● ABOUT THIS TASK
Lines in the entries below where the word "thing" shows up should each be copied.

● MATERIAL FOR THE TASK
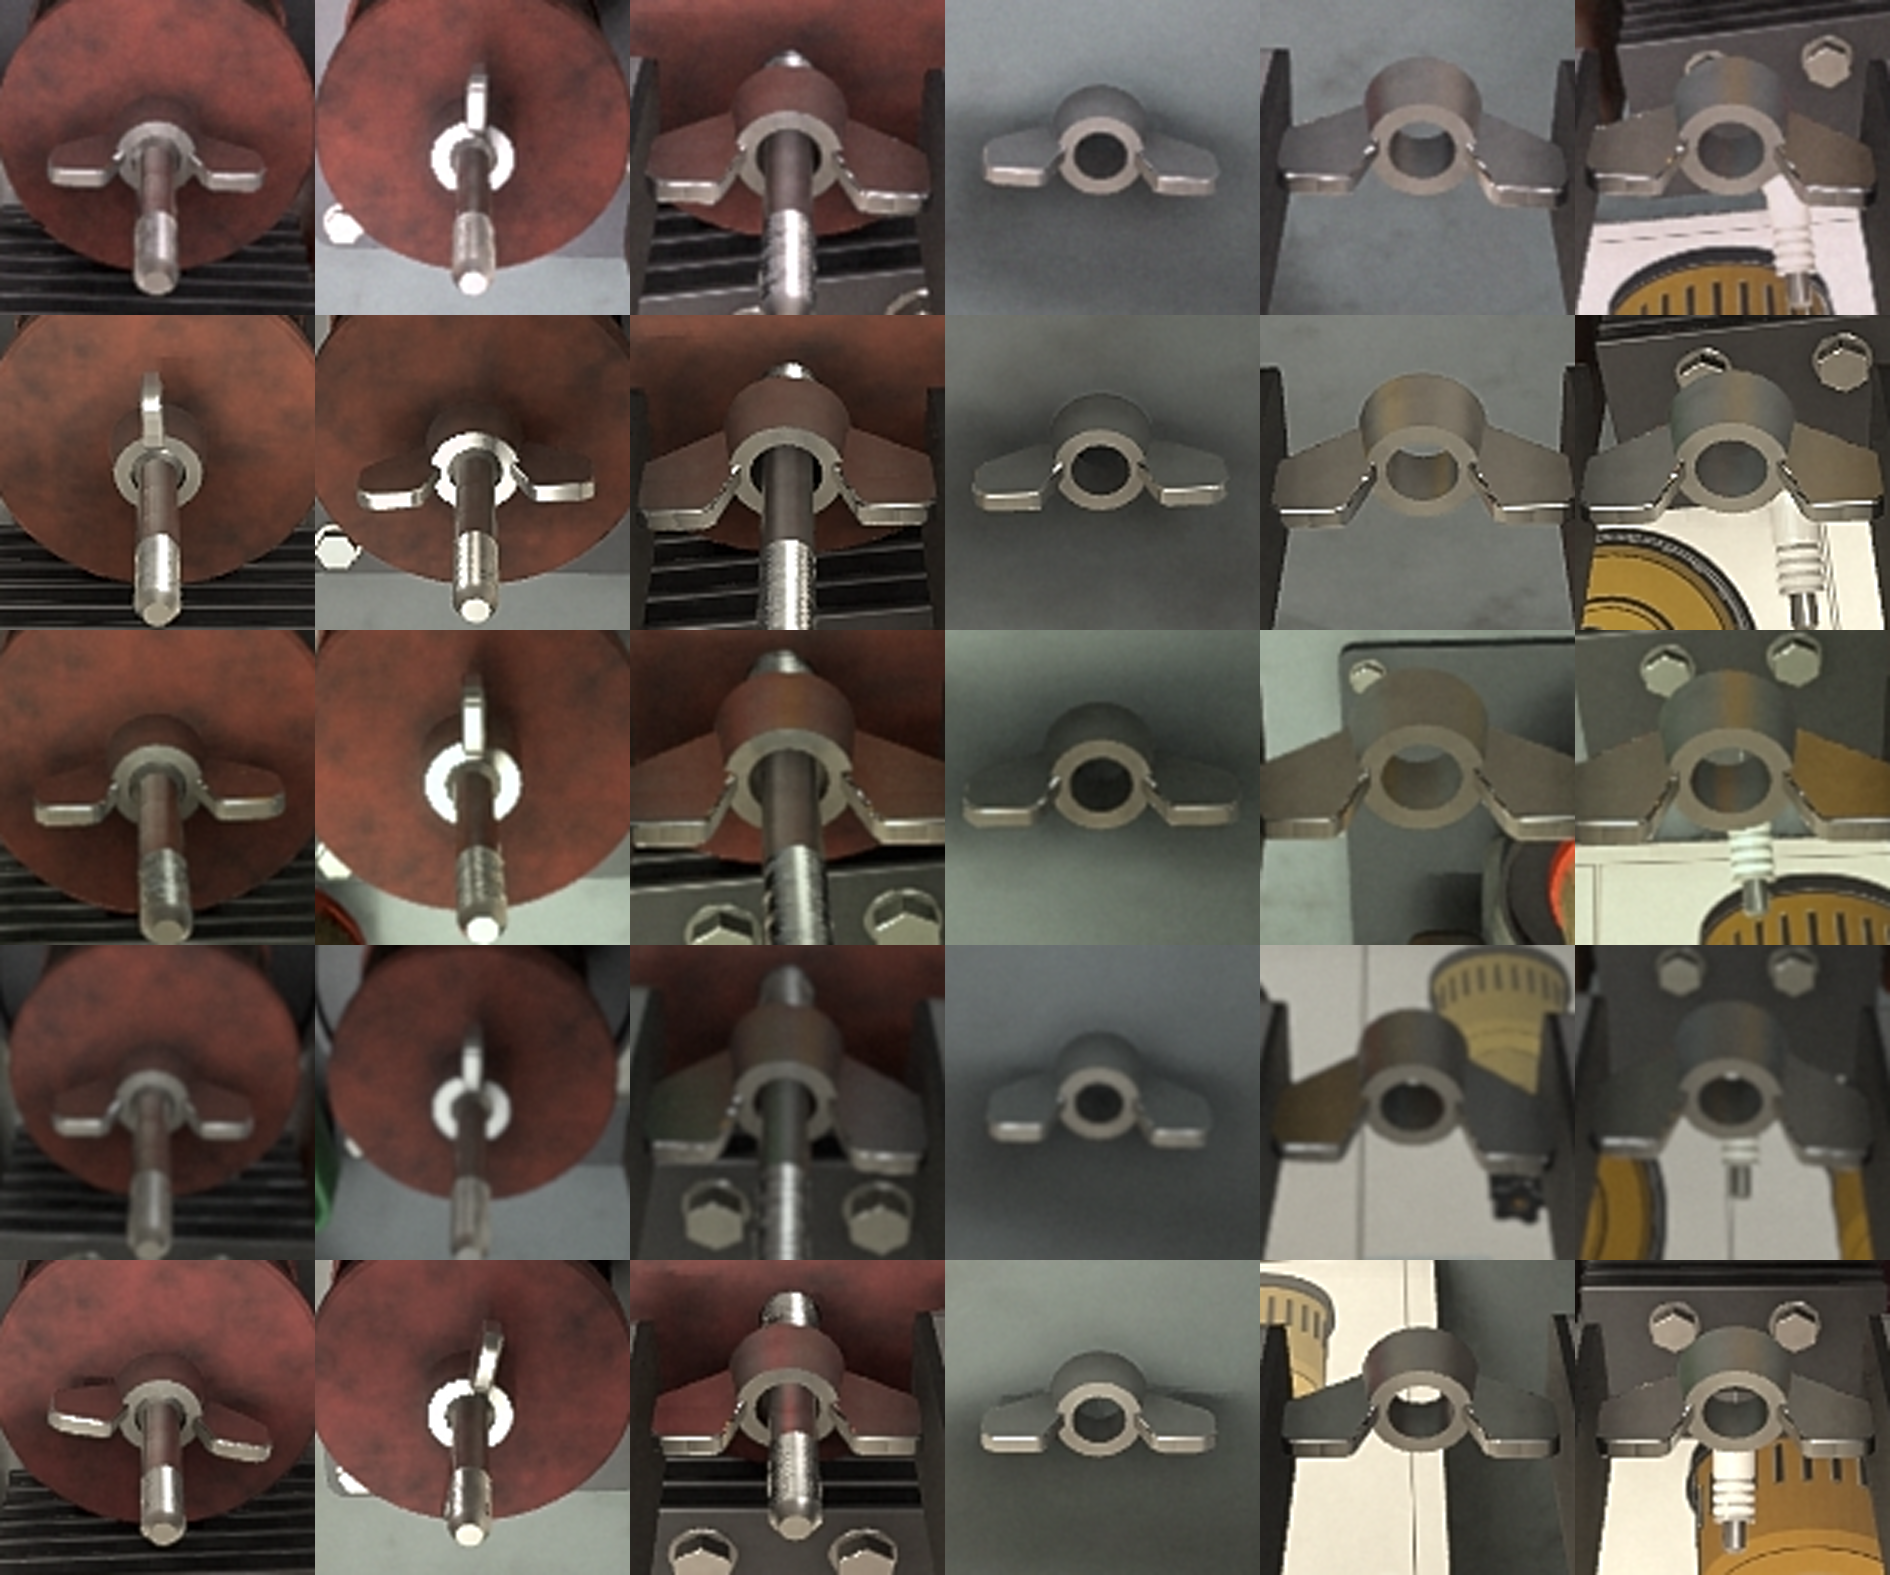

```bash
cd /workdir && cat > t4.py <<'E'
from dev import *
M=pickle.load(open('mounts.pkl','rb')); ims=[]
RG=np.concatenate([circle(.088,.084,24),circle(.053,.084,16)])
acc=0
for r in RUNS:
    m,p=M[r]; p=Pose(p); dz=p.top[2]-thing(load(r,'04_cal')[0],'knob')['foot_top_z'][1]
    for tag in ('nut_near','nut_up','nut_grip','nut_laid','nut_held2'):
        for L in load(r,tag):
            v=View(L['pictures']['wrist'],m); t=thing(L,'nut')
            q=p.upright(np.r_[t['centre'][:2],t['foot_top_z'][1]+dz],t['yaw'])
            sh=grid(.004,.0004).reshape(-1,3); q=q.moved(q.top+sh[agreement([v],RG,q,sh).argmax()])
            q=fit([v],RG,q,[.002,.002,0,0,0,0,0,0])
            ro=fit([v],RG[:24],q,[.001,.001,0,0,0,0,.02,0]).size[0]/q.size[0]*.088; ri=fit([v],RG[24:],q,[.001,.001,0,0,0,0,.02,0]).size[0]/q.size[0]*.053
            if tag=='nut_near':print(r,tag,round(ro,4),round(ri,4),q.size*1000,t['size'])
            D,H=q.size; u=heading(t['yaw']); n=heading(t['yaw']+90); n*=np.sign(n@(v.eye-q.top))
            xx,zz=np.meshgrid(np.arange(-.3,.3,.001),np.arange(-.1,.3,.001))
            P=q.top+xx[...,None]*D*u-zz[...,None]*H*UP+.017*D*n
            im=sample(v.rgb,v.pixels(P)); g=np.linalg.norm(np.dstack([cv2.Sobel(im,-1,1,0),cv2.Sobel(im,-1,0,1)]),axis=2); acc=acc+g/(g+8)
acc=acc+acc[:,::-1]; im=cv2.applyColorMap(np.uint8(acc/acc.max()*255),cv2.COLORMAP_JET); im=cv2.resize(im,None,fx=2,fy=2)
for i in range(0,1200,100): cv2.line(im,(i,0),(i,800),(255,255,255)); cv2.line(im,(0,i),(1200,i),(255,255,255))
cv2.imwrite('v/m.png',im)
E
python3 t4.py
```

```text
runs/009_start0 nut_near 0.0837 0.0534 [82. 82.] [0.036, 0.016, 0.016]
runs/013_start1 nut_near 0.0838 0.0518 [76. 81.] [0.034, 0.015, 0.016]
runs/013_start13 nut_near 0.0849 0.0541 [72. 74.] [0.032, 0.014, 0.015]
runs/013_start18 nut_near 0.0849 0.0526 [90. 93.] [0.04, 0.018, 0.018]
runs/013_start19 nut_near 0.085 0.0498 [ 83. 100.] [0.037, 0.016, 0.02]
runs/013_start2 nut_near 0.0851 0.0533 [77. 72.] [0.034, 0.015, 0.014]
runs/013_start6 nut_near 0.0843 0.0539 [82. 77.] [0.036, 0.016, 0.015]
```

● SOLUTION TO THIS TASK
    m,p=M[r]; p=Pose(p); dz=p.top[2]-thing(load(r,'04_cal')[0],'knob')['foot_top_z'][1]
            v=View(L['pictures']['wrist'],m); t=thing(L,'nut')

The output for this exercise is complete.